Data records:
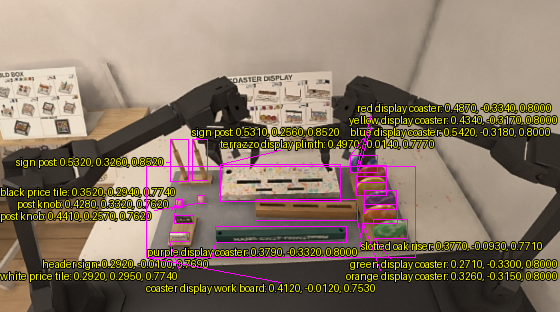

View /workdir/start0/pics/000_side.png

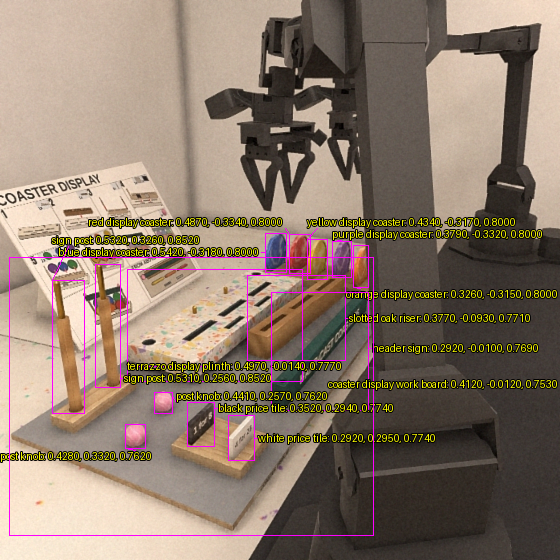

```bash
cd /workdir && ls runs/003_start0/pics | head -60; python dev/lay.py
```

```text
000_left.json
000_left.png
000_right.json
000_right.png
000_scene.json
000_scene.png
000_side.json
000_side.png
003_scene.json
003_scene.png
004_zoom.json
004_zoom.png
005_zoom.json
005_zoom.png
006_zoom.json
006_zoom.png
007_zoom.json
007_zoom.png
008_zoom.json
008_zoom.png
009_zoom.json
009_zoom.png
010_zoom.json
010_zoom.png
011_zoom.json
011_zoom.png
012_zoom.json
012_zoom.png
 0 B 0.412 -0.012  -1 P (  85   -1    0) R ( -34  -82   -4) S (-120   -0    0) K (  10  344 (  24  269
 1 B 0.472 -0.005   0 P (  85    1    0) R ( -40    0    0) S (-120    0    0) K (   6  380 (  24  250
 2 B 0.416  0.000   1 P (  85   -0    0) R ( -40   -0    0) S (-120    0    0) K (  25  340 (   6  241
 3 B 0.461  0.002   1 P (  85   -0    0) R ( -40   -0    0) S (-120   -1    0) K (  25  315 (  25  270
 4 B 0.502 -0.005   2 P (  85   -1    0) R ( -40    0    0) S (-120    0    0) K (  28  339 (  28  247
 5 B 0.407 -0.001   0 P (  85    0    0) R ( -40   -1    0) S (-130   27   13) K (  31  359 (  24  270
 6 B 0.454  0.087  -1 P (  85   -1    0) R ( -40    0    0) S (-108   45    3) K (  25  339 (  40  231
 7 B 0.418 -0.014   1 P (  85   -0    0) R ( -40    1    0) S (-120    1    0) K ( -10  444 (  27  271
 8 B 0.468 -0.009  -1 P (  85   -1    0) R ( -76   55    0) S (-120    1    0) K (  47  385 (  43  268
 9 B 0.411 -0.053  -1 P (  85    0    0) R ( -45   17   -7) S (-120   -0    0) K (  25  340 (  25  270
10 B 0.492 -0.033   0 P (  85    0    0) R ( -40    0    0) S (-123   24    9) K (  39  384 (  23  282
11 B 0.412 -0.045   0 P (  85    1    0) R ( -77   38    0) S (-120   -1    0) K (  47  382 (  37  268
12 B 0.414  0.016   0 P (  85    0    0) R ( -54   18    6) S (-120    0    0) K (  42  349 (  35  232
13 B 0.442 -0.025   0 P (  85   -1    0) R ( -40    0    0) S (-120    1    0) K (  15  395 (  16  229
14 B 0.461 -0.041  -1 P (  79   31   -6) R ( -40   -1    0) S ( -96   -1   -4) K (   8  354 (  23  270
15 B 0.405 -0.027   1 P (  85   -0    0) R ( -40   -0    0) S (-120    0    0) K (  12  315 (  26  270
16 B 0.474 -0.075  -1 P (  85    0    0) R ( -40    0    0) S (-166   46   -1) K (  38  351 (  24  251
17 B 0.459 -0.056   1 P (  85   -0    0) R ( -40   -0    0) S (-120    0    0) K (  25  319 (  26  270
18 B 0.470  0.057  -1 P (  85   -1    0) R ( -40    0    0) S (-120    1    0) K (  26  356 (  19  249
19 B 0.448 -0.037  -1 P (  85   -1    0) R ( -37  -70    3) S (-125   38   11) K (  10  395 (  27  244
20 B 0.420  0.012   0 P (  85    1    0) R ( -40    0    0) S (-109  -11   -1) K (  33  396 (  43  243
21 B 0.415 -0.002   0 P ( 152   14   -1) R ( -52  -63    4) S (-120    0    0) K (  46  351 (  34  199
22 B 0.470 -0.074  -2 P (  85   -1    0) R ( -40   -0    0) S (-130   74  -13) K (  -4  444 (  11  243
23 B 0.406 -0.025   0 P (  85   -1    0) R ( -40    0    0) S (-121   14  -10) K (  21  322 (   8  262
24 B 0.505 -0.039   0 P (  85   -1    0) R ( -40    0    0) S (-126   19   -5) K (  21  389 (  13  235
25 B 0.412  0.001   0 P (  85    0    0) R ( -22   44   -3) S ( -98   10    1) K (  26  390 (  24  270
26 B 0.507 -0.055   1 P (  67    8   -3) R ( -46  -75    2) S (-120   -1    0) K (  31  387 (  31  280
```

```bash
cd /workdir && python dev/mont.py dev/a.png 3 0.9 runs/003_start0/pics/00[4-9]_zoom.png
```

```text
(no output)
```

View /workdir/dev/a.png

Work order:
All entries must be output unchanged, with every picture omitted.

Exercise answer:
View /workdir/start0/pics/000_side.png


```bash
cd /workdir && ls runs/003_start0/pics | head -60; python dev/lay.py
```

```text
000_left.json
000_left.png
000_right.json
000_right.png
000_scene.json
000_scene.png
000_side.json
000_side.png
003_scene.json
003_scene.png
004_zoom.json
004_zoom.png
005_zoom.json
005_zoom.png
006_zoom.json
006_zoom.png
007_zoom.json
007_zoom.png
008_zoom.json
008_zoom.png
009_zoom.json
009_zoom.png
010_zoom.json
010_zoom.png
011_zoom.json
011_zoom.png
012_zoom.json
012_zoom.png
 0 B 0.412 -0.012  -1 P (  85   -1    0) R ( -34  -82   -4) S (-120   -0    0) K (  10  344 (  24  269
 1 B 0.472 -0.005   0 P (  85    1    0) R ( -40    0    0) S (-120    0    0) K (   6  380 (  24  250
 2 B 0.416  0.000   1 P (  85   -0    0) R ( -40   -0    0) S (-120    0    0) K (  25  340 (   6  241
 3 B 0.461  0.002   1 P (  85   -0    0) R ( -40   -0    0) S (-120   -1    0) K (  25  315 (  25  270
 4 B 0.502 -0.005   2 P (  85   -1    0) R ( -40    0    0) S (-120    0    0) K (  28  339 (  28  247
 5 B 0.407 -0.001   0 P (  85    0    0) R ( -40   -1    0) S (-130   27   13) K (  31  359 (  24  270
 6 B 0.454  0.087  -1 P (  85   -1    0) R ( -40    0    0) S (-108   45    3) K (  25  339 (  40  231
 7 B 0.418 -0.014   1 P (  85   -0    0) R ( -40    1    0) S (-120    1    0) K ( -10  444 (  27  271
 8 B 0.468 -0.009  -1 P (  85   -1    0) R ( -76   55    0) S (-120    1    0) K (  47  385 (  43  268
 9 B 0.411 -0.053  -1 P (  85    0    0) R ( -45   17   -7) S (-120   -0    0) K (  25  340 (  25  270
10 B 0.492 -0.033   0 P (  85    0    0) R ( -40    0    0) S (-123   24    9) K (  39  384 (  23  282
11 B 0.412 -0.045   0 P (  85    1    0) R ( -77   38    0) S (-120   -1    0) K (  47  382 (  37  268
12 B 0.414  0.016   0 P (  85    0    0) R ( -54   18    6) S (-120    0    0) K (  42  349 (  35  232
13 B 0.442 -0.025   0 P (  85   -1    0) R ( -40    0    0) S (-120    1    0) K (  15  395 (  16  229
14 B 0.461 -0.041  -1 P (  79   31   -6) R ( -40   -1    0) S ( -96   -1   -4) K (   8  354 (  23  270
15 B 0.405 -0.027   1 P (  85   -0    0) R ( -40   -0    0) S (-120    0    0) K (  12  315 (  26  270
16 B 0.474 -0.075  -1 P (  85    0    0) R ( -40    0    0) S (-166   46   -1) K (  38  351 (  24  251
17 B 0.459 -0.056   1 P (  85   -0    0) R ( -40   -0    0) S (-120    0    0) K (  25  319 (  26  270
18 B 0.470  0.057  -1 P (  85   -1    0) R ( -40    0    0) S (-120    1    0) K (  26  356 (  19  249
19 B 0.448 -0.037  -1 P (  85   -1    0) R ( -37  -70    3) S (-125   38   11) K (  10  395 (  27  244
20 B 0.420  0.012   0 P (  85    1    0) R ( -40    0    0) S (-109  -11   -1) K (  33  396 (  43  243
21 B 0.415 -0.002   0 P ( 152   14   -1) R ( -52  -63    4) S (-120    0    0) K (  46  351 (  34  199
22 B 0.470 -0.074  -2 P (  85   -1    0) R ( -40   -0    0) S (-130   74  -13) K (  -4  444 (  11  243
23 B 0.406 -0.025   0 P (  85   -1    0) R ( -40    0    0) S (-121   14  -10) K (  21  322 (   8  262
24 B 0.505 -0.039   0 P (  85   -1    0) R ( -40    0    0) S (-126   19   -5) K (  21  389 (  13  235
25 B 0.412  0.001   0 P (  85    0    0) R ( -22   44   -3) S ( -98   10    1) K (  26  390 (  24  270
26 B 0.507 -0.055   1 P (  67    8   -3) R ( -46  -75    2) S (-120   -1    0) K (  31  387 (  31  280
```

```bash
cd /workdir && python dev/mont.py dev/a.png 3 0.9 runs/003_start0/pics/00[4-9]_zoom.png
```

```text
(no output)
```

View /workdir/dev/a.png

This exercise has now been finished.